Мама его успокоила. Но идея с рестораном вызвала у него недоумение, ведь сегодня не чей-то день рождения. Он колебался, хотел было сказать что-то, раздумал и через мгновение произнес:
– Конечно. Конечно. Почему бы и нет? Отпразднуем твое выздоровление, Фаня, или, по крайней мере, явное улучшение, происшедшее прямо-таки за одну ночь. Да. Мы, конечно же, отпразднуем.
Однако его лицо, когда он все это произносил, было совсем не праздничным, а весьма озабоченным.
Но затем папа вдруг просветлел, сделался веселым и воодушевленным, обнял нас за плечи, попросил у доктора Фефермана и тут же получил разрешение уйти пораньше, попрощался с сотрудниками отдела, сбросил свой серый халат, осчастливил нас исчерпывающей экскурией по библиотеке: мы побывали в подвальном помещении, в отделе редких рукописей, даже новую копировальную машину посмотрели. Папа представлял нас всем, кто встречался по пути. И был взволнован, словно подросток, знакомящий своих важных родителей с руководством школы.

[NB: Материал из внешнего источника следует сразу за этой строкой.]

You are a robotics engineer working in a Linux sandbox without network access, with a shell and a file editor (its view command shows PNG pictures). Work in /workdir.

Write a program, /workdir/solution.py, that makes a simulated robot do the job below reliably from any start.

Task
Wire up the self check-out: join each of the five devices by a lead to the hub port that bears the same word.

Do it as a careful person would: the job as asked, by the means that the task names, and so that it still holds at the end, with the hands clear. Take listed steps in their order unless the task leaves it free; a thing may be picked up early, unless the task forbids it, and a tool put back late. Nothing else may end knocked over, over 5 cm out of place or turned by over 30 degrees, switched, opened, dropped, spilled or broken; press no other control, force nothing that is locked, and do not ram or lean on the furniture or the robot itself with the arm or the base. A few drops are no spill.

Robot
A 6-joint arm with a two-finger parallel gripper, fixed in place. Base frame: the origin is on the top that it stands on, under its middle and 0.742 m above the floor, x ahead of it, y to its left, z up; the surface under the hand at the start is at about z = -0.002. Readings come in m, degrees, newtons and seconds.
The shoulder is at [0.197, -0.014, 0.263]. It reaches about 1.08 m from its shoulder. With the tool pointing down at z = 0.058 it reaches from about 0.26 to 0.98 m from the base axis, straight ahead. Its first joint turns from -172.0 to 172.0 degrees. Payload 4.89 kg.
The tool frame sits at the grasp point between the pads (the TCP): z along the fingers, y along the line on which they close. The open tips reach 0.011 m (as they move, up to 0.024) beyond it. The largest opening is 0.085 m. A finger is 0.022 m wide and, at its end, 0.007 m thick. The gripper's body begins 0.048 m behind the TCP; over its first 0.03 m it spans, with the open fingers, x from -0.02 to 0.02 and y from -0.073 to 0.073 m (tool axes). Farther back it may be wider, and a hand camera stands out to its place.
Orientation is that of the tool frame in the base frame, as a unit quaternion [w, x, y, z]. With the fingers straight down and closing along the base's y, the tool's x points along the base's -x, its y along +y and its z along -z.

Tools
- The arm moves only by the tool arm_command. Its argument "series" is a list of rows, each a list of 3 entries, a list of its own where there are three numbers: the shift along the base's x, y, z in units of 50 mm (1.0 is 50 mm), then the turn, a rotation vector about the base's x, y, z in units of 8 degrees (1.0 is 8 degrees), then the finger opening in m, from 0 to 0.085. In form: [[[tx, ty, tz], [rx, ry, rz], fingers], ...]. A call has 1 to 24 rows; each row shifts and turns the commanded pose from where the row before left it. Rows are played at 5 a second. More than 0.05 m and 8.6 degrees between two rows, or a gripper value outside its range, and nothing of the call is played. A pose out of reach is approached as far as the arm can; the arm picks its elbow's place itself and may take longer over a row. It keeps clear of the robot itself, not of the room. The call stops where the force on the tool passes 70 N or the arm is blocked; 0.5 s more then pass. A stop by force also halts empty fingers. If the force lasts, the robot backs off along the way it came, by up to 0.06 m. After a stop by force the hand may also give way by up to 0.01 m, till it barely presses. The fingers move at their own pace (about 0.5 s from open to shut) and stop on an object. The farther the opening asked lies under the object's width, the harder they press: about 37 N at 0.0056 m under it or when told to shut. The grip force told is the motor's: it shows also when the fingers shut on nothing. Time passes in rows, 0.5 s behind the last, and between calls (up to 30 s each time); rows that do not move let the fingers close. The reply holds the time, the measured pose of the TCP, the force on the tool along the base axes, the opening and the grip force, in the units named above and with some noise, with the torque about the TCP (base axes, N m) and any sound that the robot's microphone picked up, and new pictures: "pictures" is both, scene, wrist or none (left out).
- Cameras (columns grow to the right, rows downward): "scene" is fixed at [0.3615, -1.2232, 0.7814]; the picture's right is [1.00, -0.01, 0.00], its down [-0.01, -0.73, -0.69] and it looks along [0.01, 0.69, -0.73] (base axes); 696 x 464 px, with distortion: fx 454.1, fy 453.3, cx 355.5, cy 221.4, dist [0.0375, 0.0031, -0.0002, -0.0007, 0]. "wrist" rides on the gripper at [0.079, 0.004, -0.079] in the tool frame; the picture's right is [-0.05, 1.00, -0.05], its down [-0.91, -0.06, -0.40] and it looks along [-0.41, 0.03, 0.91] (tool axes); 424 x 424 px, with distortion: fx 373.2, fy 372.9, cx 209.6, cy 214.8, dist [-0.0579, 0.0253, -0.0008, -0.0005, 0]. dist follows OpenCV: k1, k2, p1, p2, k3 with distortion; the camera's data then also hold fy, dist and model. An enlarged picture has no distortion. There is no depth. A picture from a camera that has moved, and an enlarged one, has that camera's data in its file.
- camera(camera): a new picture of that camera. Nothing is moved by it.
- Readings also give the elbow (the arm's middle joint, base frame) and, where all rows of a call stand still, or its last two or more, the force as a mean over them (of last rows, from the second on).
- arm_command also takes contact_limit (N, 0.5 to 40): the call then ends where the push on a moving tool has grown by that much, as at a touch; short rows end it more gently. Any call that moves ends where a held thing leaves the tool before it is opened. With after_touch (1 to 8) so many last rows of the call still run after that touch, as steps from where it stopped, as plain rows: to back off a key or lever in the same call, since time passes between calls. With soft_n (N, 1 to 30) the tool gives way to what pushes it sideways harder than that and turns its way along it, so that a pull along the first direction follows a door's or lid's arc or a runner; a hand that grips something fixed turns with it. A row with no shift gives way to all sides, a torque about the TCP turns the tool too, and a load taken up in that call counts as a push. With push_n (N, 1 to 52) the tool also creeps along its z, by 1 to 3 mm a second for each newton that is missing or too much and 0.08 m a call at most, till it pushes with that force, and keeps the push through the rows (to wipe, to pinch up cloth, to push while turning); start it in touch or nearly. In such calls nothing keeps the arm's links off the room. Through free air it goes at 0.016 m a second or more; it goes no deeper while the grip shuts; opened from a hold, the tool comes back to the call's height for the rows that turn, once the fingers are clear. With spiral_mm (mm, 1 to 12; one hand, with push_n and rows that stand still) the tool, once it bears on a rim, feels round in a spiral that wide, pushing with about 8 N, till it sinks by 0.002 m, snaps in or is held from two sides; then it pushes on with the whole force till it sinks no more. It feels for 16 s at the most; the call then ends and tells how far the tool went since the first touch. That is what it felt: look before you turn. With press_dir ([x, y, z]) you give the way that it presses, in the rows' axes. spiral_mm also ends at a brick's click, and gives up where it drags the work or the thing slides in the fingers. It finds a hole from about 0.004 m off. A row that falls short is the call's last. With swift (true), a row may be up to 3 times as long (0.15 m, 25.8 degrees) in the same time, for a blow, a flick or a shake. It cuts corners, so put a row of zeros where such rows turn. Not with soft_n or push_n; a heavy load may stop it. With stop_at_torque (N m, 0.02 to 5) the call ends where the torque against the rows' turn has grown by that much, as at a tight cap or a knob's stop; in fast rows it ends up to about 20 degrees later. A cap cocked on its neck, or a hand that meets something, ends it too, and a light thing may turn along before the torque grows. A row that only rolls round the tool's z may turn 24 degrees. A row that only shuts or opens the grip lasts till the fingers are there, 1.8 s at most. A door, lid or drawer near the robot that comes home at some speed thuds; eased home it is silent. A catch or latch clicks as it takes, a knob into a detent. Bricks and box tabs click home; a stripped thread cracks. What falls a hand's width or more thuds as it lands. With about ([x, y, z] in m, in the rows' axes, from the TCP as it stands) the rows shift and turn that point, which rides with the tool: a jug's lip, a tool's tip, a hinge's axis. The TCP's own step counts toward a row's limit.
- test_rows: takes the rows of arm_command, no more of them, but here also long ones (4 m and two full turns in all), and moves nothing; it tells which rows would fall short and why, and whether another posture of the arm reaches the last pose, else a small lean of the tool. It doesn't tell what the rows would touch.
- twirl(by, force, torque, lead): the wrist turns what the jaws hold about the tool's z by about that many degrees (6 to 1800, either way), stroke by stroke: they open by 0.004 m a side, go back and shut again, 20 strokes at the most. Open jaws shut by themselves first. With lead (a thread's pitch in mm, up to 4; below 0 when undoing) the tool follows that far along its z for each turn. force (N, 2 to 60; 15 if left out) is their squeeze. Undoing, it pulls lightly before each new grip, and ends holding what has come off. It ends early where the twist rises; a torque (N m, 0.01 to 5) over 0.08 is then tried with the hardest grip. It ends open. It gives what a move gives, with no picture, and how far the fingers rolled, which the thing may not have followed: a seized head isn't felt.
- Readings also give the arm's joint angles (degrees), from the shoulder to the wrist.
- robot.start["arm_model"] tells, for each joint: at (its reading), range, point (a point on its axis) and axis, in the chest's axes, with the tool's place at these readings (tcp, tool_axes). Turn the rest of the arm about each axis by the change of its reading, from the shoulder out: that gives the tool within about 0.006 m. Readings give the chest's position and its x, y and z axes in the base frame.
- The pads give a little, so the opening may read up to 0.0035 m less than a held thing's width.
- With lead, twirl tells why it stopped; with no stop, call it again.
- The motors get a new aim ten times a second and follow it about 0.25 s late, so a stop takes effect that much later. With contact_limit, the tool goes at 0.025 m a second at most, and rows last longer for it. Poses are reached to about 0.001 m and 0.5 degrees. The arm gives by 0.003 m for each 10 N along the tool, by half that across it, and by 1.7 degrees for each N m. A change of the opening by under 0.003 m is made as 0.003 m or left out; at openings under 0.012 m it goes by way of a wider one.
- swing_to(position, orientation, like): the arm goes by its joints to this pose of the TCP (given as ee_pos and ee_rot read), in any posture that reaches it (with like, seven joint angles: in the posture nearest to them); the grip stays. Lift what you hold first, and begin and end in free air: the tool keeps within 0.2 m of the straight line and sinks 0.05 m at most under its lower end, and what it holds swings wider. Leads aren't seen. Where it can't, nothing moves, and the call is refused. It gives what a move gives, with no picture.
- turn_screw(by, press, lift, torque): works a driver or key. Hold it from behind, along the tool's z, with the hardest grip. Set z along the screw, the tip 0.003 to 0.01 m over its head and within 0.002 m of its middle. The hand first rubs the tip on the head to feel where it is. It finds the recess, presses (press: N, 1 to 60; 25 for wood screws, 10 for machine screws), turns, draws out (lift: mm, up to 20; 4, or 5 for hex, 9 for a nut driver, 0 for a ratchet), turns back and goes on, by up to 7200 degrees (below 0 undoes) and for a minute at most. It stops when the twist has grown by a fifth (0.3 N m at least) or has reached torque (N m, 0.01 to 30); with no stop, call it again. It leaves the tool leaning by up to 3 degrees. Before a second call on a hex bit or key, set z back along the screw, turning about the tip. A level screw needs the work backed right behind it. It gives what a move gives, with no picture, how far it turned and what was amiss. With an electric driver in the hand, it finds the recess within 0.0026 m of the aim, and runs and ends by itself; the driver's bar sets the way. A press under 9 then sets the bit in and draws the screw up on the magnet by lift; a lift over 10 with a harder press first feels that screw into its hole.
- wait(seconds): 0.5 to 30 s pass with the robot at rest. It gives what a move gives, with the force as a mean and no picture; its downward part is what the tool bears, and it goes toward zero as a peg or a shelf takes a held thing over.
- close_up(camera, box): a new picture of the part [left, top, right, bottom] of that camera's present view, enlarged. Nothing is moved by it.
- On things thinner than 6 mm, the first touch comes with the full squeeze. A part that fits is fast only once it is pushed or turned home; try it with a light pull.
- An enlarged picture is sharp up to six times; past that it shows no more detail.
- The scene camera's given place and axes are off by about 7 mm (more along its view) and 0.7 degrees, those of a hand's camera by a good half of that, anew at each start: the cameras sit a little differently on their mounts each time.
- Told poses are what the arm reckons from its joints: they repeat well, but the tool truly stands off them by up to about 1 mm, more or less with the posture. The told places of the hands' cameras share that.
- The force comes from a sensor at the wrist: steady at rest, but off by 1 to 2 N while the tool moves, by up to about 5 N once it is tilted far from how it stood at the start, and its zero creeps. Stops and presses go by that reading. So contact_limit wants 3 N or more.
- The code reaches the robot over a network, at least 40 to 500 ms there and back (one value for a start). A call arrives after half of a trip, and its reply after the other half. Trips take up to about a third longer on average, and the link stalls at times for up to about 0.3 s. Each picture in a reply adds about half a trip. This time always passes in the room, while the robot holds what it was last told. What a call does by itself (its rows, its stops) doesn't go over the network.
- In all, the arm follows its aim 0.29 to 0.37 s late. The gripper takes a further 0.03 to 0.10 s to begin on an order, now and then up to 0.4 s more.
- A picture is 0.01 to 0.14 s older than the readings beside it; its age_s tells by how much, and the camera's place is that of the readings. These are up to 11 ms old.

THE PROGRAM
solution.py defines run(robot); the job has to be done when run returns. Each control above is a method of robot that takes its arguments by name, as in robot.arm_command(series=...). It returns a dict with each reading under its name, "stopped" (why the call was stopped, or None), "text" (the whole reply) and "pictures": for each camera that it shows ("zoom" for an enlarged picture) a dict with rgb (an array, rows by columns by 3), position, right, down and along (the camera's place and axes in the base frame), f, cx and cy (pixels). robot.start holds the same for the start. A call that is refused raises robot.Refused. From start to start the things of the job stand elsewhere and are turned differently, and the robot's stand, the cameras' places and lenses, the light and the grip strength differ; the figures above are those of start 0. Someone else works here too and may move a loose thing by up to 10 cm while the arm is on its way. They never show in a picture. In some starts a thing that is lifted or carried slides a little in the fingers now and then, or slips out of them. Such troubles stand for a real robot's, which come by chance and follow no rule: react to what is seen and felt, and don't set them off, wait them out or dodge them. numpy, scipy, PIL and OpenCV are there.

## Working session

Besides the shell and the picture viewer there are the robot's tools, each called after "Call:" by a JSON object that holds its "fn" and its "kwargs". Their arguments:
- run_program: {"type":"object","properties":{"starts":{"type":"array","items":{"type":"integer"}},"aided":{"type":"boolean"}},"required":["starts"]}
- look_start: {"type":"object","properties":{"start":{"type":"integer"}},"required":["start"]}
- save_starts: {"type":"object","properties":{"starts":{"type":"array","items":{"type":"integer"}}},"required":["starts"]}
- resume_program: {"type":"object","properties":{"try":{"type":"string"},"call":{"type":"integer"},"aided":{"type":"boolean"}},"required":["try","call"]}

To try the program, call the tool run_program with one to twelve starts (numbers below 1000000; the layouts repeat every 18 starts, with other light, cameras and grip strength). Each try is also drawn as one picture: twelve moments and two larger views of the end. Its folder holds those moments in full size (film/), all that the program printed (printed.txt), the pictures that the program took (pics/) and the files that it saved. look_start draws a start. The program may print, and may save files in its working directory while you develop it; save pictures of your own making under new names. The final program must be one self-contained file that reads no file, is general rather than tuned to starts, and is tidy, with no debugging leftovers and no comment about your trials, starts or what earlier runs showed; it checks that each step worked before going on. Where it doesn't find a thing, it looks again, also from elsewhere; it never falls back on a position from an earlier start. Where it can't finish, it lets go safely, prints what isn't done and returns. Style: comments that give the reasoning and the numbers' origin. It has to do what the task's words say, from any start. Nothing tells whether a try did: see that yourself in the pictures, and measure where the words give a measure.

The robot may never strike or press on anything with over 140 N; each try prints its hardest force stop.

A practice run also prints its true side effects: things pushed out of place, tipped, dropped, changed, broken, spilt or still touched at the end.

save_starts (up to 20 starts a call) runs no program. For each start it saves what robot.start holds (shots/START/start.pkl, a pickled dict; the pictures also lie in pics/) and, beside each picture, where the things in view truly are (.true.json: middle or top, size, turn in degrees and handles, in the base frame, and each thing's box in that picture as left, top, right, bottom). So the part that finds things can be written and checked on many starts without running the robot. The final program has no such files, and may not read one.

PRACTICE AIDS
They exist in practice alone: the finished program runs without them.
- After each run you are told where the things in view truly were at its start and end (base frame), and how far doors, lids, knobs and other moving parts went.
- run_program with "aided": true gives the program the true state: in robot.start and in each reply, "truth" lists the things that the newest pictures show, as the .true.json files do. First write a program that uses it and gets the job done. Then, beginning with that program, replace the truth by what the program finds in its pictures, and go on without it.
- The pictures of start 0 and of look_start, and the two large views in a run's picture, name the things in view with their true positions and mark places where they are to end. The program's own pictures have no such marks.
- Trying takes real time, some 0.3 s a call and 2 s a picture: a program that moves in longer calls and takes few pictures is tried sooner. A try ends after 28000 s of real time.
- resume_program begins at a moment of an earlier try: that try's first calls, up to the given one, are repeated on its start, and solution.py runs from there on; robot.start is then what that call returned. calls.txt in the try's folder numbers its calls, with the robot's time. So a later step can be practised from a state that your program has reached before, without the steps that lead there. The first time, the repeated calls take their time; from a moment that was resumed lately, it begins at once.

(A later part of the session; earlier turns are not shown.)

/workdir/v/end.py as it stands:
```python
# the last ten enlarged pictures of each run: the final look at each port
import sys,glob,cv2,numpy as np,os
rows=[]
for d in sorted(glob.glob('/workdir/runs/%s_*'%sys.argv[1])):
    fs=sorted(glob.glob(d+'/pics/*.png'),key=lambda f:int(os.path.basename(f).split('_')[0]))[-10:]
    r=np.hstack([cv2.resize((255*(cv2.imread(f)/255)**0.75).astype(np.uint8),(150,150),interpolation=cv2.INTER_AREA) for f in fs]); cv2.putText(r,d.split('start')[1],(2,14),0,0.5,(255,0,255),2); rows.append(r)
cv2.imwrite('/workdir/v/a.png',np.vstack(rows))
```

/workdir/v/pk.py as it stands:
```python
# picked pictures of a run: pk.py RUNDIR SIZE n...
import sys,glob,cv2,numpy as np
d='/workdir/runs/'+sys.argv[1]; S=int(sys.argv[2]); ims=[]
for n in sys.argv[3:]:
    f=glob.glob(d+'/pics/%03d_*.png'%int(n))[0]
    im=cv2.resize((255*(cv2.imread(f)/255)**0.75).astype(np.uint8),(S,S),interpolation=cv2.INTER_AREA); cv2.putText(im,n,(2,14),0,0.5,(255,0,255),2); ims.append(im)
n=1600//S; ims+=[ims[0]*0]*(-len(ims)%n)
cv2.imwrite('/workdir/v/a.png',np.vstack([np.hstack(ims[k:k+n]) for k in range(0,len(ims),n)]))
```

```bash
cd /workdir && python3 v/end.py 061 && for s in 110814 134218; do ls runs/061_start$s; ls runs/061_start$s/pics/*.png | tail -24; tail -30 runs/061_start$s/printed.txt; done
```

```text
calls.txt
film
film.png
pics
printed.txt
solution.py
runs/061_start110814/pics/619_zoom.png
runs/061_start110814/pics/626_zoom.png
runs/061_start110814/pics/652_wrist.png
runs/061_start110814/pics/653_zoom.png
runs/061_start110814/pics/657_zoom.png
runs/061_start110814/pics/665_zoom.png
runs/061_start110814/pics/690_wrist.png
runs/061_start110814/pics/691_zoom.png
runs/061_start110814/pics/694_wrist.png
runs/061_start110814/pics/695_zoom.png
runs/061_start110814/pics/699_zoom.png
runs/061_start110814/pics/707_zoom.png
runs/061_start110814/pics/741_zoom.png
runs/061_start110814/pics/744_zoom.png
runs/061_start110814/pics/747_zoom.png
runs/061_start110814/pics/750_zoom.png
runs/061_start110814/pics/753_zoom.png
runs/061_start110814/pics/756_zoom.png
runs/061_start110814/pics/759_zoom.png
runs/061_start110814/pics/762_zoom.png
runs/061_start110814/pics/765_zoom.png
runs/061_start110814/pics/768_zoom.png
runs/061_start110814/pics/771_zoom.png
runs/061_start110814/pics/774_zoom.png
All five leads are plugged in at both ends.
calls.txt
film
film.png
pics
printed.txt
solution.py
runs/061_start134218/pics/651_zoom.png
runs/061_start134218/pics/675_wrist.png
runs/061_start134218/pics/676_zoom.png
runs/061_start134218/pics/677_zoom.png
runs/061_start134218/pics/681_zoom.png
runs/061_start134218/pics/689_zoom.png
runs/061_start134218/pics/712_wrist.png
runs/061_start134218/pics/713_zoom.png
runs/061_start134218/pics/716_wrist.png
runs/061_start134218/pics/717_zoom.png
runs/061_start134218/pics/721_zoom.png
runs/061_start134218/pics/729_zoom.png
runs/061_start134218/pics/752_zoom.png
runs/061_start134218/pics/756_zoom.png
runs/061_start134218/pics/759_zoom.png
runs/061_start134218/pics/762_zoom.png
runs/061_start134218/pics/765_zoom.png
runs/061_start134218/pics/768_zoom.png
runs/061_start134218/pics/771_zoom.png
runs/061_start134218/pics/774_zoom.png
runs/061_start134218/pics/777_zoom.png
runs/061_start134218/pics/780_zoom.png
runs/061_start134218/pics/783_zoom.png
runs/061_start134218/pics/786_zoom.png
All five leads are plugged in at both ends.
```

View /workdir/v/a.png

Ресторан был почти пустой, он находился на одной из боковых улочек между центральными улицами Бен-Иехуда, Бен-Гилель и Шамай. Дождь возобновился в ту самую минуту, как мы вошли, и папа сказал, что это добрый знак: дождь будто ждал, пока мы не окажемся в укрытии. Будто Небеса выказывают нам сегодня свое благорасположение.
И тут же поправил себя:
– То есть так я сказал бы, если бы верил в знаки свыше, если бы верил, что Небеса интересуются нами. Но Небеса равнодушны. По сути, и большинство людей равнодушны. Равнодушие – это, по-моему, и есть самый явный отличительный признак нашего мира. – И добавил, помолчав: – И вообще, какое благорасположение Небес, когда они такие мрачные и вовсю поливают нас дождем?
Мама сказала:
– Ну. Вы заказывайте первыми, потому что сегодня я – хозяйка. Я вас принимаю. И буду рада, если вы закажете самые дорогие блюда.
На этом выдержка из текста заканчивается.